Ибики замолчал, а Куренай сидела тихо и смотрела в одну точку. Где-то с час они так и сидели, а затем Морино стал собираться домой. Он никогда не любил эту женщину, но очень сильно к ней привязался. И эта привязанность была, пожалуй, чем-то большим, чем просто любовь — чем-то тёплым, крепким, служащим опорой во всём, что бы он ни делал. Уже обувшись и накинув на плечи рюкзак, мужчина неожиданно даже для самого себя обхватил это родное лицо большими, тёплыми, шершавыми ладонями и притянул к себе, прильнув к мягким влажным податливым губам, даже не углубляя поцелуй. А затем он просто развернулся и вышел, аккуратно прикрывая за собою дверь.

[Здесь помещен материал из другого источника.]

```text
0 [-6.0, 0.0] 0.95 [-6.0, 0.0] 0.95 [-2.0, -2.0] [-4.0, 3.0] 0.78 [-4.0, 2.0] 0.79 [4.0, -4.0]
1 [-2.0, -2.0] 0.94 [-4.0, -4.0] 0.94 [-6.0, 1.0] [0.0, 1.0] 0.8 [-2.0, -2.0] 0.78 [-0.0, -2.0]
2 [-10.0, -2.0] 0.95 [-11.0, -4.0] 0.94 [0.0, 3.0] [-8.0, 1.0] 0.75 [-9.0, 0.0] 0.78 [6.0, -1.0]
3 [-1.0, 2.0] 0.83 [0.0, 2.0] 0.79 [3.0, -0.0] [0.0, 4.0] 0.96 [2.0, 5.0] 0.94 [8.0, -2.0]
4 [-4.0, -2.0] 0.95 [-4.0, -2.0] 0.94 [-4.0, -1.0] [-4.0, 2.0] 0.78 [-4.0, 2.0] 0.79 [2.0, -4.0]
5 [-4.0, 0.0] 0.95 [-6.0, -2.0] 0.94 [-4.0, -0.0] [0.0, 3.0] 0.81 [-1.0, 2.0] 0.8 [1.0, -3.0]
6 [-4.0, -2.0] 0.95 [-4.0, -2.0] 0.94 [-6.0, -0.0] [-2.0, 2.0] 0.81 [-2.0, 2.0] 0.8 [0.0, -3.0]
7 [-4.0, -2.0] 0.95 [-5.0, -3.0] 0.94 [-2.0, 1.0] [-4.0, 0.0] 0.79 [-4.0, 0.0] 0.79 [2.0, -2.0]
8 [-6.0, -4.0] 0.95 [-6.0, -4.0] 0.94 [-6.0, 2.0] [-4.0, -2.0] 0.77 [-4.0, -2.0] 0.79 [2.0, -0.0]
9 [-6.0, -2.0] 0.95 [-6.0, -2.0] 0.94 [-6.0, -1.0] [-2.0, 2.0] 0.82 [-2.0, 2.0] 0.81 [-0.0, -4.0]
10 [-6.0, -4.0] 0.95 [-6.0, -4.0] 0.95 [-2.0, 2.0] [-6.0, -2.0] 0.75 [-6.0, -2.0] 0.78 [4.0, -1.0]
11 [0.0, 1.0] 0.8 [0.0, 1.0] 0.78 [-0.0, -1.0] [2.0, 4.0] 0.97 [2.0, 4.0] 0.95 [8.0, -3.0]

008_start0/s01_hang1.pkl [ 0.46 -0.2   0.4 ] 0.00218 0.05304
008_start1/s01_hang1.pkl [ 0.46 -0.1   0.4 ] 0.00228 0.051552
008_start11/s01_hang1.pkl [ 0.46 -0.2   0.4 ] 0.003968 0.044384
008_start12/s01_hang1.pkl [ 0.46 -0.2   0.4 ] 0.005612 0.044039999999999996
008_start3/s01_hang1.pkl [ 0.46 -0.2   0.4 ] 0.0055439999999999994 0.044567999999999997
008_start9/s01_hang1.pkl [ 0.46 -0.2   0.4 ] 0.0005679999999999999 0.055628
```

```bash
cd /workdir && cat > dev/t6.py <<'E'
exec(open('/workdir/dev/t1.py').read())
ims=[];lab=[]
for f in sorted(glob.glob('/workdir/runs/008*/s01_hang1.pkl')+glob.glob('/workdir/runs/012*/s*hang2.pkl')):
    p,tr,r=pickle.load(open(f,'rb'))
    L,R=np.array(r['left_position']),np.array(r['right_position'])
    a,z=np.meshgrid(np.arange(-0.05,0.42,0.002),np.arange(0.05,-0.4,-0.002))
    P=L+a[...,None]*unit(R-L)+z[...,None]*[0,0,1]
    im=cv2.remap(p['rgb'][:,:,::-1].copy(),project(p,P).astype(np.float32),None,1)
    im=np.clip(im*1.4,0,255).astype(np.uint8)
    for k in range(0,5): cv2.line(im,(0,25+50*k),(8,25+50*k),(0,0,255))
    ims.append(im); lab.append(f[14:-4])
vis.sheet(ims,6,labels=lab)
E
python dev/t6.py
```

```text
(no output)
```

Куренай упёрлась спиной в стену, медленно сползая на пол. Она знает: он не вернётся. К горлу подступают рыдания, и женщина не выдерживает: выпускает наружу саднящие спазмами горло слёзы, крепко зажимая двумя руками рот, чтобы не зарыдать в голос и не разбудить ребёнка, мирно сопящего в соседней комнате. Морино Ибики не придёт.
Всю ночь мужчина бился в агонии и выворачивался в конвульсиях. В голове было одно: выжить и дотянуться до ящичка в столе. Только к рассвету тот был открыт, и Ибики дрожащими онемевшими руками поднёс нелегально принесённый с собой баллончик с кислородом к посиневшим губам. Тело расслабилось. И Морино вновь пошёл на работу.
Этим вечером — седьмого февраля две тысячи тридцать шестого года п. я. в. - по пути обратно под купол Морино Ибики сошёл с ума во время ломки. Он выпрыгнул из машины, воздел руки к небу и запрокинул назад голову. Машина не остановилась. Капитан спокойно встал с сидушки, проходя мимо потупившего взгляд наряда, взял красный маркер и вычеркнул одно имя из наклеенного выцветшего списка на металлической стенке, поставив рядом дату.
п. я. в. — после ядерной войны.
Прямое значение слова «эклога» (греч. ἐκλογή — отбор) — жанр античной буколической поэзии, диалог между персонажами — пастухами, пастушками и селянами, в форме которого автор излагал свои мысли, настроения, чувствования (например, эклоги Вергилия).
ИСО — искусственно созданный оксиген (кислород).